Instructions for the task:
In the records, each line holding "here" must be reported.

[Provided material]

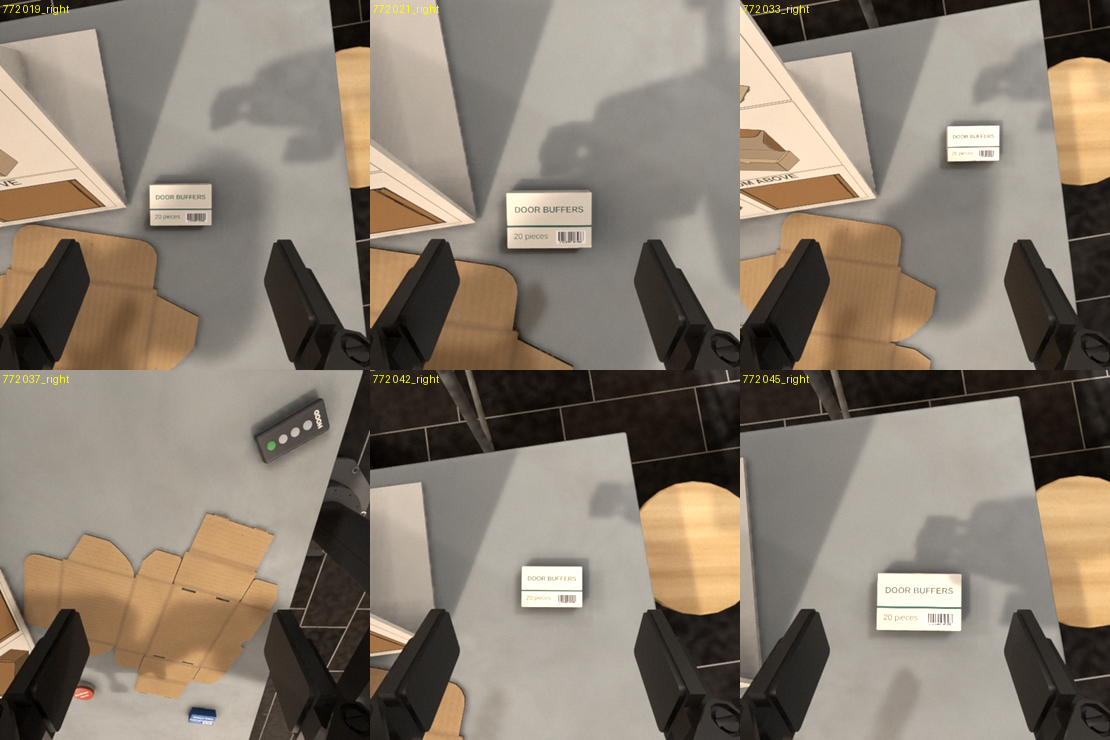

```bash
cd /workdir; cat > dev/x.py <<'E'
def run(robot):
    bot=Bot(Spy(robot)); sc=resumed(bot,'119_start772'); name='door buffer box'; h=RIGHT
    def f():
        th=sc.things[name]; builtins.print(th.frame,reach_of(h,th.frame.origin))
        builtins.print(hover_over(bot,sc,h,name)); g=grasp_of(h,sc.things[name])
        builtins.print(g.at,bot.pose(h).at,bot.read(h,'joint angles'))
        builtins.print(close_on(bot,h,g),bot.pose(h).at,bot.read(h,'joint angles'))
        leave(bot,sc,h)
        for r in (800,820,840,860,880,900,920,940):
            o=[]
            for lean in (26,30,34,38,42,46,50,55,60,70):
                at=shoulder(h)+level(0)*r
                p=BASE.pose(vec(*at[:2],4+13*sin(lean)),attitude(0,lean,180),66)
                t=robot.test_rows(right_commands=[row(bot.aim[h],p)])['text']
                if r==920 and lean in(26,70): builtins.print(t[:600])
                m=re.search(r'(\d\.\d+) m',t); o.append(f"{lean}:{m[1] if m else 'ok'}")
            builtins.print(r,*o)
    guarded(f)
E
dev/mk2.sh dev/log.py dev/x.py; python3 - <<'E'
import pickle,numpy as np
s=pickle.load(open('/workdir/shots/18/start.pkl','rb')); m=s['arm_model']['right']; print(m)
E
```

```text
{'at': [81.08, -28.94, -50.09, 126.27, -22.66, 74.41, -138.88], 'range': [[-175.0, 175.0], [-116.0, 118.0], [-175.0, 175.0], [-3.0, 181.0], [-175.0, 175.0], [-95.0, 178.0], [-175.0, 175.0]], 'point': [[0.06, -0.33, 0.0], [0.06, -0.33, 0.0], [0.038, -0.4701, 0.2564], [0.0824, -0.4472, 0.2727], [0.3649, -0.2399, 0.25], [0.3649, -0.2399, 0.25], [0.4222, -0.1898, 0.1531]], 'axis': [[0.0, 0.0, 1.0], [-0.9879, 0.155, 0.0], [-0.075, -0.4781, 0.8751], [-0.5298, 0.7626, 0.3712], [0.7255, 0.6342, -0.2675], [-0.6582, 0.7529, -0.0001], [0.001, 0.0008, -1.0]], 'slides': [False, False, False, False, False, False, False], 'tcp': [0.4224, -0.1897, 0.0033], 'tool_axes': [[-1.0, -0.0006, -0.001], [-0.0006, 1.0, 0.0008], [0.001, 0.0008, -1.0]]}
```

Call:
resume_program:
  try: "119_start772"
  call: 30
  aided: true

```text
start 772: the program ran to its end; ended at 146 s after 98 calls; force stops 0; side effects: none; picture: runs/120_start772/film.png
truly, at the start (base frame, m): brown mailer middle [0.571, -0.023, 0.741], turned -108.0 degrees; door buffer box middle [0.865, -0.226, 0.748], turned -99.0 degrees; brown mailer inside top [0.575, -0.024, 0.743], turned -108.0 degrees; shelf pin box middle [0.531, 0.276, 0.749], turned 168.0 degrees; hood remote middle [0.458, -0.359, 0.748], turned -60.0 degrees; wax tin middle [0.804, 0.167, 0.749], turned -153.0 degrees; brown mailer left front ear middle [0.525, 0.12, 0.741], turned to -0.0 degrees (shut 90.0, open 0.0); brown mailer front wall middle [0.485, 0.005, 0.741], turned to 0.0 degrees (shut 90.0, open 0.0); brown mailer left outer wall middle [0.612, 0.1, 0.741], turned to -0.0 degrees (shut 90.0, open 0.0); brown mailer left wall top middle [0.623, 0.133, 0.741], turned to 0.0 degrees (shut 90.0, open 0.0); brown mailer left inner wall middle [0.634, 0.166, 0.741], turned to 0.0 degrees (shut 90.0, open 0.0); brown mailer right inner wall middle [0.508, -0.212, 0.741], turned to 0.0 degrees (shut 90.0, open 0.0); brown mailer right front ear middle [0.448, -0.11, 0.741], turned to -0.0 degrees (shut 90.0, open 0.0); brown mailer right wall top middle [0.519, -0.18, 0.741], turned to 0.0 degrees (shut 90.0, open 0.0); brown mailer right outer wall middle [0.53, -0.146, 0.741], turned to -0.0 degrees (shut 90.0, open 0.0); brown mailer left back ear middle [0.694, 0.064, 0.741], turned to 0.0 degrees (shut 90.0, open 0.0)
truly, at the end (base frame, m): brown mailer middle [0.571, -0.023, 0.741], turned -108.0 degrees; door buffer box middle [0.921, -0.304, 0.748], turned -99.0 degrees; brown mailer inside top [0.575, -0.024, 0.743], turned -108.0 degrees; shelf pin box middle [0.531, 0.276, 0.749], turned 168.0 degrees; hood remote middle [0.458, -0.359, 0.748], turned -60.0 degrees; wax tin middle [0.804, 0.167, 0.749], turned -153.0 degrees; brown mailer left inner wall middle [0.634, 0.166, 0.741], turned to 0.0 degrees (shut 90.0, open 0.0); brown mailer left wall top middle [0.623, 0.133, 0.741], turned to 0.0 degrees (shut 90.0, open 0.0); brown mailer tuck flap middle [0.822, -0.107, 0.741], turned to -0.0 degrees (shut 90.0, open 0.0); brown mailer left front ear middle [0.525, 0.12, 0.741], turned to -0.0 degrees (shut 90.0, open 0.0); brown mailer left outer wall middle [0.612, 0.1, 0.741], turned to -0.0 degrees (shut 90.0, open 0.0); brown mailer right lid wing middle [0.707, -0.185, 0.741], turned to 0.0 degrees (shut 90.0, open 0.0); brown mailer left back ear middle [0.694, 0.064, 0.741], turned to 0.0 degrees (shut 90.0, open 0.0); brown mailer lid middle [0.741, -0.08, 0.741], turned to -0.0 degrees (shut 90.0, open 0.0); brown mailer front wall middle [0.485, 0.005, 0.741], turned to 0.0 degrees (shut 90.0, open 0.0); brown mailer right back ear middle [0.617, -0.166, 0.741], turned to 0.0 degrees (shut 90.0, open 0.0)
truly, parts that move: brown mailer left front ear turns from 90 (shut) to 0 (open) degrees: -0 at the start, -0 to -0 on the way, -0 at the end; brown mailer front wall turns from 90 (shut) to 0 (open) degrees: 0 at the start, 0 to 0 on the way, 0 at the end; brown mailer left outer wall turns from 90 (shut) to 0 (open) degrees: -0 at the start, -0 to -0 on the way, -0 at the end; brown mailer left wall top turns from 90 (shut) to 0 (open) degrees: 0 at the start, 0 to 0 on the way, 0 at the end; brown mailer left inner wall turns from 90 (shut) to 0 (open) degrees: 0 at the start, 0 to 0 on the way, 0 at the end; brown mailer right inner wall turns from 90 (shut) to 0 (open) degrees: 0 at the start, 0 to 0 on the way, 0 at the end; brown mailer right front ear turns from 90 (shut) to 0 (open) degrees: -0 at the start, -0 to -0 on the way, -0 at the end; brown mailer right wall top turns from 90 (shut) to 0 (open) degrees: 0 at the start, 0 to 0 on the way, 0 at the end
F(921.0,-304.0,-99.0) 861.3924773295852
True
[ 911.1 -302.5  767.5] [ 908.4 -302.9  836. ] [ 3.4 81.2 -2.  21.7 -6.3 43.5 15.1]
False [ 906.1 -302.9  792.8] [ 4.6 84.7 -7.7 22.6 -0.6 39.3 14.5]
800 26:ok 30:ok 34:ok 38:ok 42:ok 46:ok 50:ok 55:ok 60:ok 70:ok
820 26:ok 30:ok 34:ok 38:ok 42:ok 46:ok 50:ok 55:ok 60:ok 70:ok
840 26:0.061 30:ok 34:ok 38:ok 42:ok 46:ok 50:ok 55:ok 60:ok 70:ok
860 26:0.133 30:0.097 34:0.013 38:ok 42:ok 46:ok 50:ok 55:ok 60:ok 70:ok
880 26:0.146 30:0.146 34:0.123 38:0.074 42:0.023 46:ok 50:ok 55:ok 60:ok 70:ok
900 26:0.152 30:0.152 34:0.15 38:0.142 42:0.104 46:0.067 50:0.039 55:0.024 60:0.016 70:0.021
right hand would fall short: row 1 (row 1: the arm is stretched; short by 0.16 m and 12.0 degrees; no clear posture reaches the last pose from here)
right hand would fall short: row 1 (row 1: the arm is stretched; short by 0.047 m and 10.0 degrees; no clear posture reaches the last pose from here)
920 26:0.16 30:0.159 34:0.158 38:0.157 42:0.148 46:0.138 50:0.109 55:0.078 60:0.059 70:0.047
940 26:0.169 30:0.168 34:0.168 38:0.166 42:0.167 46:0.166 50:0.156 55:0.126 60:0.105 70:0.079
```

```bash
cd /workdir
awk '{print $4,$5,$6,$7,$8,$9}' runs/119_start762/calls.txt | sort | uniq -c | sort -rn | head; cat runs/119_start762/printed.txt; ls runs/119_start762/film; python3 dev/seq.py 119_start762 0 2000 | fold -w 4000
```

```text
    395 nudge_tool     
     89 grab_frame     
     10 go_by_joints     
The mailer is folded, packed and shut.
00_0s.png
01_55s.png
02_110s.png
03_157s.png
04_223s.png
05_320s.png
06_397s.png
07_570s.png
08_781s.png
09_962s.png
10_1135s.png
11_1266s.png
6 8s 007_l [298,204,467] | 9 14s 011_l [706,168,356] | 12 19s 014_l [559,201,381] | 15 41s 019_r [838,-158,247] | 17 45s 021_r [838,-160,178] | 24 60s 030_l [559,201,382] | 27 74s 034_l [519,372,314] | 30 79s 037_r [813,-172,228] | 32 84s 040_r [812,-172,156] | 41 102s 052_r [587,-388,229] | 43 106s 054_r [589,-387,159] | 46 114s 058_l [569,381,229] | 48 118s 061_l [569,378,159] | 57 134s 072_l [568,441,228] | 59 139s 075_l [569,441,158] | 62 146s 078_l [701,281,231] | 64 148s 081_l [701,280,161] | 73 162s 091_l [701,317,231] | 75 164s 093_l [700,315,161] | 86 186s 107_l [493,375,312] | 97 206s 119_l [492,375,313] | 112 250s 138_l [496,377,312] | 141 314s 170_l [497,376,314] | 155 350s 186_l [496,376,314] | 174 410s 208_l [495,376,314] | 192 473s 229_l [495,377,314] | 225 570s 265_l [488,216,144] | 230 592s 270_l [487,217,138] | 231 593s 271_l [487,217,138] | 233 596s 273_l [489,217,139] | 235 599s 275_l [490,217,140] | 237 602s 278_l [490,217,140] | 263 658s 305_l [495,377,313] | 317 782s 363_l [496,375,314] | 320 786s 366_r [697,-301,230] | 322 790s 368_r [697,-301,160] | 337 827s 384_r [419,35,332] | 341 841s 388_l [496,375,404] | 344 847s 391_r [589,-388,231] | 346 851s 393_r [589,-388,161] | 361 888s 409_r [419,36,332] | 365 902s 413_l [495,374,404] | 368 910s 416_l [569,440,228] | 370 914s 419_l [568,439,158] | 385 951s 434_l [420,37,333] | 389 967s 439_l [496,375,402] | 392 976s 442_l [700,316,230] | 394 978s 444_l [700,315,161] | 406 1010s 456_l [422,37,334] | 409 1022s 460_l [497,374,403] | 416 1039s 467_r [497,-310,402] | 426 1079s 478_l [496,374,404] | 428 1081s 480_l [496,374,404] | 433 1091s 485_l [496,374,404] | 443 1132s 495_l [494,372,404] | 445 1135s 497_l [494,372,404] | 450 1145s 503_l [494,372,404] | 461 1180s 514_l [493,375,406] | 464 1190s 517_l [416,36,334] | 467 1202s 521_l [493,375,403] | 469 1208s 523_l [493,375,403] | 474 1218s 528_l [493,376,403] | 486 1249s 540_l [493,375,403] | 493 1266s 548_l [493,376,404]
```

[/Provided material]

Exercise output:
right hand would fall short: row 1 (row 1: the arm is stretched; short by 0.16 m and 12.0 degrees; no clear posture reaches the last pose from here)
right hand would fall short: row 1 (row 1: the arm is stretched; short by 0.047 m and 10.0 degrees; no clear posture reaches the last pose from here)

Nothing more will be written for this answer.